Llegué a pesar 125 kilos hace unos años.


Y adelgacé mucho a base de comer más de lo que lo hacía pero a unas horas concretas y de una determinada manera. A eso súmale un trabajo diario de pesas y baloncesto.


Me quedé en 90 kilos en quince meses.


Hice una dieta de ayuno intermitente y ejercicio muscular.


Me puse hecho un toro.


Desde hace ya casi dos años con ayuno intermitente y algo de ejercicio me mantengo en los cien kilos que como bien dice Bukowski es el peso que cualquier hombre de bien debe tener.


¿Entonces?


Escribía en un foro en el que era muy popular.
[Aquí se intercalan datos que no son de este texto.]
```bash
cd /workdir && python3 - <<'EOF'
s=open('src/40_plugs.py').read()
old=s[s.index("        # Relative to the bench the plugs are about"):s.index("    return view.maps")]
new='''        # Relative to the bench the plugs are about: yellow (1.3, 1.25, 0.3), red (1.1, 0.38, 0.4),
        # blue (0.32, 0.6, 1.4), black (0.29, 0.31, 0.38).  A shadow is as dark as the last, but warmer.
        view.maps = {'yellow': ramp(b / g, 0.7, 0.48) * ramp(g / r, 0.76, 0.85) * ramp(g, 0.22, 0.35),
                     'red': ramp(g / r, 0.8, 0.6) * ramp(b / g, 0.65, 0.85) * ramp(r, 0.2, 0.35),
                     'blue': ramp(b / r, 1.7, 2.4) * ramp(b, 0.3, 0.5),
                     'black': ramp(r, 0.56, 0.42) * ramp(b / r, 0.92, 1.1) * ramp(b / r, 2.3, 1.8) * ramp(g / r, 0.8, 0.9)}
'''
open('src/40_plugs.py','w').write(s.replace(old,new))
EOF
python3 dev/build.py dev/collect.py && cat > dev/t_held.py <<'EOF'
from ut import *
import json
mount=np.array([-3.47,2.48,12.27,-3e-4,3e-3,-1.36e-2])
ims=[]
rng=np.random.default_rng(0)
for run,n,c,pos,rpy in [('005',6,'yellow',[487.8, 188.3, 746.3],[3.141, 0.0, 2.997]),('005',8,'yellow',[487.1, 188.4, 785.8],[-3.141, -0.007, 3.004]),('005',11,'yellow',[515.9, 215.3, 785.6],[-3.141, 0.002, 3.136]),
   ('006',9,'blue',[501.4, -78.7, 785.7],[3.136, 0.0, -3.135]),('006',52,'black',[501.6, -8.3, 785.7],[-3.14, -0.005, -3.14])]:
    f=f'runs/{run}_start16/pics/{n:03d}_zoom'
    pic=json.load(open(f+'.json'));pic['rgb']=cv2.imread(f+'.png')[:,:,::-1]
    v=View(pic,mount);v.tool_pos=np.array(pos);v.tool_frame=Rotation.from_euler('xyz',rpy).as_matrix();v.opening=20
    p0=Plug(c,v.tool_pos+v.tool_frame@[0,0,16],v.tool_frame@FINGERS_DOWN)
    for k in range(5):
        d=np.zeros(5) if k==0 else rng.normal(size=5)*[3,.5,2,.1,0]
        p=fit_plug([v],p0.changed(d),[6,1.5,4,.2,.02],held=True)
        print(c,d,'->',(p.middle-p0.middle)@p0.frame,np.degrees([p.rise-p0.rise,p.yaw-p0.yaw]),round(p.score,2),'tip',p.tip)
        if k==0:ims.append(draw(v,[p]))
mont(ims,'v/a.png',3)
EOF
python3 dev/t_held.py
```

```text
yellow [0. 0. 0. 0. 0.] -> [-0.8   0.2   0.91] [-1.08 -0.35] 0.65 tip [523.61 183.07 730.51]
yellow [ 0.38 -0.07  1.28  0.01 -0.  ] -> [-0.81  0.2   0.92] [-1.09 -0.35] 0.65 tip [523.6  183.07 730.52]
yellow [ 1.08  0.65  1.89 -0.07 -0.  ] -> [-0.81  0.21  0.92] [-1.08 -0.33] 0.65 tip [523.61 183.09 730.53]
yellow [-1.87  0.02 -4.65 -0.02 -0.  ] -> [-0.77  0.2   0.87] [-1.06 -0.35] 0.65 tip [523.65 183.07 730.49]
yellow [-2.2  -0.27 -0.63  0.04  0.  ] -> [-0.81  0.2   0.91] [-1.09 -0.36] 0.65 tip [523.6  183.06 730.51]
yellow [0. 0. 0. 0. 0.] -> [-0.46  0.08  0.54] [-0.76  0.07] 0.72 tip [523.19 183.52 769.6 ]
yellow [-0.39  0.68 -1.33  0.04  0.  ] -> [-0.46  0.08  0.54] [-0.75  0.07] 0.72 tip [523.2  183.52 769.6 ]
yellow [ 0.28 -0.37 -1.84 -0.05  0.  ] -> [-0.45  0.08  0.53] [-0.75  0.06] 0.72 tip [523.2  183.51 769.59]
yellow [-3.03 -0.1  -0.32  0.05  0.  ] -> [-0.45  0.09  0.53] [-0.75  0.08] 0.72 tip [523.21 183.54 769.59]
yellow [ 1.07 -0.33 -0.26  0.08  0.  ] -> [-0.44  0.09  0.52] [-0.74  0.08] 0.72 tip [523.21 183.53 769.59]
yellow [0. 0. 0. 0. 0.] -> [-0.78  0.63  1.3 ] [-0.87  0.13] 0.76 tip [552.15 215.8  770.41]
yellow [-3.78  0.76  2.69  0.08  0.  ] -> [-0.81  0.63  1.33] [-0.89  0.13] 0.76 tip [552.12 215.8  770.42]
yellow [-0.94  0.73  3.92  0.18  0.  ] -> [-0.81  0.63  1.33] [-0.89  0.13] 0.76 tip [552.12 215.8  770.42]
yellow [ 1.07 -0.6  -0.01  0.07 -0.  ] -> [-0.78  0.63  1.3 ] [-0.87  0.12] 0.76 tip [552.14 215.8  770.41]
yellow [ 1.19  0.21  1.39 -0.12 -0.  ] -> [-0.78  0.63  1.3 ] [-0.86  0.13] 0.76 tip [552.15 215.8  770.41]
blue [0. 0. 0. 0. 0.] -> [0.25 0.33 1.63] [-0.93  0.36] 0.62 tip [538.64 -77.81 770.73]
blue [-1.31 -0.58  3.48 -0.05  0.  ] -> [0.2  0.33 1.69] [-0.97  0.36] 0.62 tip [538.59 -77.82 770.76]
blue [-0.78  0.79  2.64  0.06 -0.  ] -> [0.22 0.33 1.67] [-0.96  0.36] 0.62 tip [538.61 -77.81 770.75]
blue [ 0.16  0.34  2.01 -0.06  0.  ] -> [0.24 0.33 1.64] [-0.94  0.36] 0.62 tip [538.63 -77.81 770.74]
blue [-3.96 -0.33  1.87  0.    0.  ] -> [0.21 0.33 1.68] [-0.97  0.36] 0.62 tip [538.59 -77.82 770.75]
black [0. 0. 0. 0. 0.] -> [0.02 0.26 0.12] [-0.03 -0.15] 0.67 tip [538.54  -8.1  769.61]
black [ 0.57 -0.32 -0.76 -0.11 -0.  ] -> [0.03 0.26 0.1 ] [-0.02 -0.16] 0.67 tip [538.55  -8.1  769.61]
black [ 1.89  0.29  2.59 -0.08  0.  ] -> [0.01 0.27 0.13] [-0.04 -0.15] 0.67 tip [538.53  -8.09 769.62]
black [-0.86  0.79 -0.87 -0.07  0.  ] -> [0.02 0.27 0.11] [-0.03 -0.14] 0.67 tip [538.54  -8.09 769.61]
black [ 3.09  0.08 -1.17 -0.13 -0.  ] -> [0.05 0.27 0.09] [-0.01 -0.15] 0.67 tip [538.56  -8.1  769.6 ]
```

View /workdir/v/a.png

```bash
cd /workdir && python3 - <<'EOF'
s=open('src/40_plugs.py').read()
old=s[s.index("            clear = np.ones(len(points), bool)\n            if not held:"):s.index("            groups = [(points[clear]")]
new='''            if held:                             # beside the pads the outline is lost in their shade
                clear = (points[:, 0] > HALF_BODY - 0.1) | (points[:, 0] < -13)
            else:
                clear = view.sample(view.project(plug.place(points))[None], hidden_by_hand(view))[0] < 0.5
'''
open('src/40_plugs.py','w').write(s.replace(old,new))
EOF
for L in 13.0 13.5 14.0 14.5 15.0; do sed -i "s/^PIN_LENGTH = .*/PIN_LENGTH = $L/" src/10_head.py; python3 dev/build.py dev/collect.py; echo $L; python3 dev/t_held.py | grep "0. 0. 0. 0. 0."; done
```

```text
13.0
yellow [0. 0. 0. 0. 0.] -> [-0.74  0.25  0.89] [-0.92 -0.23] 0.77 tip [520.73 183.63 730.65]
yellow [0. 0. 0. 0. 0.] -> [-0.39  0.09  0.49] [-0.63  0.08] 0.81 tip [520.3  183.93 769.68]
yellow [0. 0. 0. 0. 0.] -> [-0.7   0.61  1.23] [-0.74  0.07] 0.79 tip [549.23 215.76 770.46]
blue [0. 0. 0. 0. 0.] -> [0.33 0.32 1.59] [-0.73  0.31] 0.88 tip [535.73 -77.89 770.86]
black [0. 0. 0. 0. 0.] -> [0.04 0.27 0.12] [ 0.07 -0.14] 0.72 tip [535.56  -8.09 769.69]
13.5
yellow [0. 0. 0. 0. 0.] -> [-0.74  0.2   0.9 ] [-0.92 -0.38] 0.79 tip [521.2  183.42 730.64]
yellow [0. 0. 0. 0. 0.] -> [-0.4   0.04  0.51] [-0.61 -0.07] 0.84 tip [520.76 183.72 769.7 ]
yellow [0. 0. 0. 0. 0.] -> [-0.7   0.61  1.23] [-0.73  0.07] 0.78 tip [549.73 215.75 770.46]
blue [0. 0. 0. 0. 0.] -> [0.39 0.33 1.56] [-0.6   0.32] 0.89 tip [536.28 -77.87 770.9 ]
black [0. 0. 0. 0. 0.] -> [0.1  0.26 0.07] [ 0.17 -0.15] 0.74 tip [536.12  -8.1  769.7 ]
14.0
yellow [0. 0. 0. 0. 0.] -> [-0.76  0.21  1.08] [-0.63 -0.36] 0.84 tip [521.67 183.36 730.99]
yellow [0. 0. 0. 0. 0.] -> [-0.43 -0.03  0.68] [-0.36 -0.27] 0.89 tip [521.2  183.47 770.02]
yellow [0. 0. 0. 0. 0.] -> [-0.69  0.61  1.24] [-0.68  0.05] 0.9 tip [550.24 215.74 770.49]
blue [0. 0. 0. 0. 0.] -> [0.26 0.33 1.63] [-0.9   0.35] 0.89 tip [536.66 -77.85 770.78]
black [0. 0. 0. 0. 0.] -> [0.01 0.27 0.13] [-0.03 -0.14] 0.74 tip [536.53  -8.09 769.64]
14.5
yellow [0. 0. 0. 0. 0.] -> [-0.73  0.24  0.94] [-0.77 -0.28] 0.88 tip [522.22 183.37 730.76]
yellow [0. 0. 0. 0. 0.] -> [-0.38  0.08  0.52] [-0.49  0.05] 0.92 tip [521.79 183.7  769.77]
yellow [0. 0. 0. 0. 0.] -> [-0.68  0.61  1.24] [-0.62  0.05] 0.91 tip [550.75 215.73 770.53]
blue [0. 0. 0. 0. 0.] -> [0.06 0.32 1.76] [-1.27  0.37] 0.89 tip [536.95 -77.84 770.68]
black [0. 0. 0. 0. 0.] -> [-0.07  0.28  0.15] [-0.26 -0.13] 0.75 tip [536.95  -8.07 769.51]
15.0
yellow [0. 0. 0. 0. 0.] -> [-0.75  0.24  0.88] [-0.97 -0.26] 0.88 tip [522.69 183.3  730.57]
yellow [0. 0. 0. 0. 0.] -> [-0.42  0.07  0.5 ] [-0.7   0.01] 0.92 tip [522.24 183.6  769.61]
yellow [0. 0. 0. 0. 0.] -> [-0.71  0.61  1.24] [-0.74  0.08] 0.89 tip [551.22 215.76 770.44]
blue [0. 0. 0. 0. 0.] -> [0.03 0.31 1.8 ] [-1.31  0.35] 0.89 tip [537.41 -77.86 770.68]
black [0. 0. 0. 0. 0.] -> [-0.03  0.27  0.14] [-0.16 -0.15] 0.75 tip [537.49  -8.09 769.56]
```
Hice un hilo en el que describía pormenorizadamente todo este proceso y asesoraba en él.


Tuvo miles de lecturas y más de seiscientos comentarios de gente preguntándome cosas, comentando su proceso personal de cambio a raíz de este hilo, mujeres interesadas en saber quién era ese hombre mitad David Beckham mitad Francisco Umbral que escribía aquello, etcétera.


Hicimos una especie de comisión de hombres que aceleraban su metabolismo e incrementaban su testosterona a base de duchas frías al estilo ruso Brézhnev y cenar un pollo asado completo.


Eran buenos tiempos.


¿Y qué me enseñó todo eso?


Que cuando te propones algo y te lo propones en serio lo consigues.


Pero no vale con que te lo propongas y seas constante.


No.


Y aquí radica todo.


Lo que te propongas debe tener puto sentido.


Así de crudo.


Si tienes cuarenta años y el conocimiento de astrofísica de un niño de siete nunca serás astronauta, por mucho que te lo tomes en serio y te lo propongas.


Si mides un metro setenta, eres mujer y estás a punto de jubilarte nunca podrás taponar un mate en carrera a LeBron James, por mucho empeño que lo hagas.


Para escribir y terminar tu libro debes proponértelo en serio, ser constante, marcarte un horario de trabajo y escribir sobre algo que domines.


No hagas una novela sobre mecánica cuántica si para ti Max Planck fue arrestado en la Operación Puerto.


Pero si sigues la pauta de: seriedad, constancia y de empaparte bien del tema que vas a tratar, harás un libro, un buen libro.


Estoy seguro.


Por supuesto, un editor puede (y debe) asesorarte y ayudarte en todo ese proceso, igual que cuando haces dieta te ayuda un nutricionista o un preparador físico.


Pero con más razón, porque un editor te ayuda a abrir tu libro al mundo. Un mundo que él conoce bien porque es el suyo.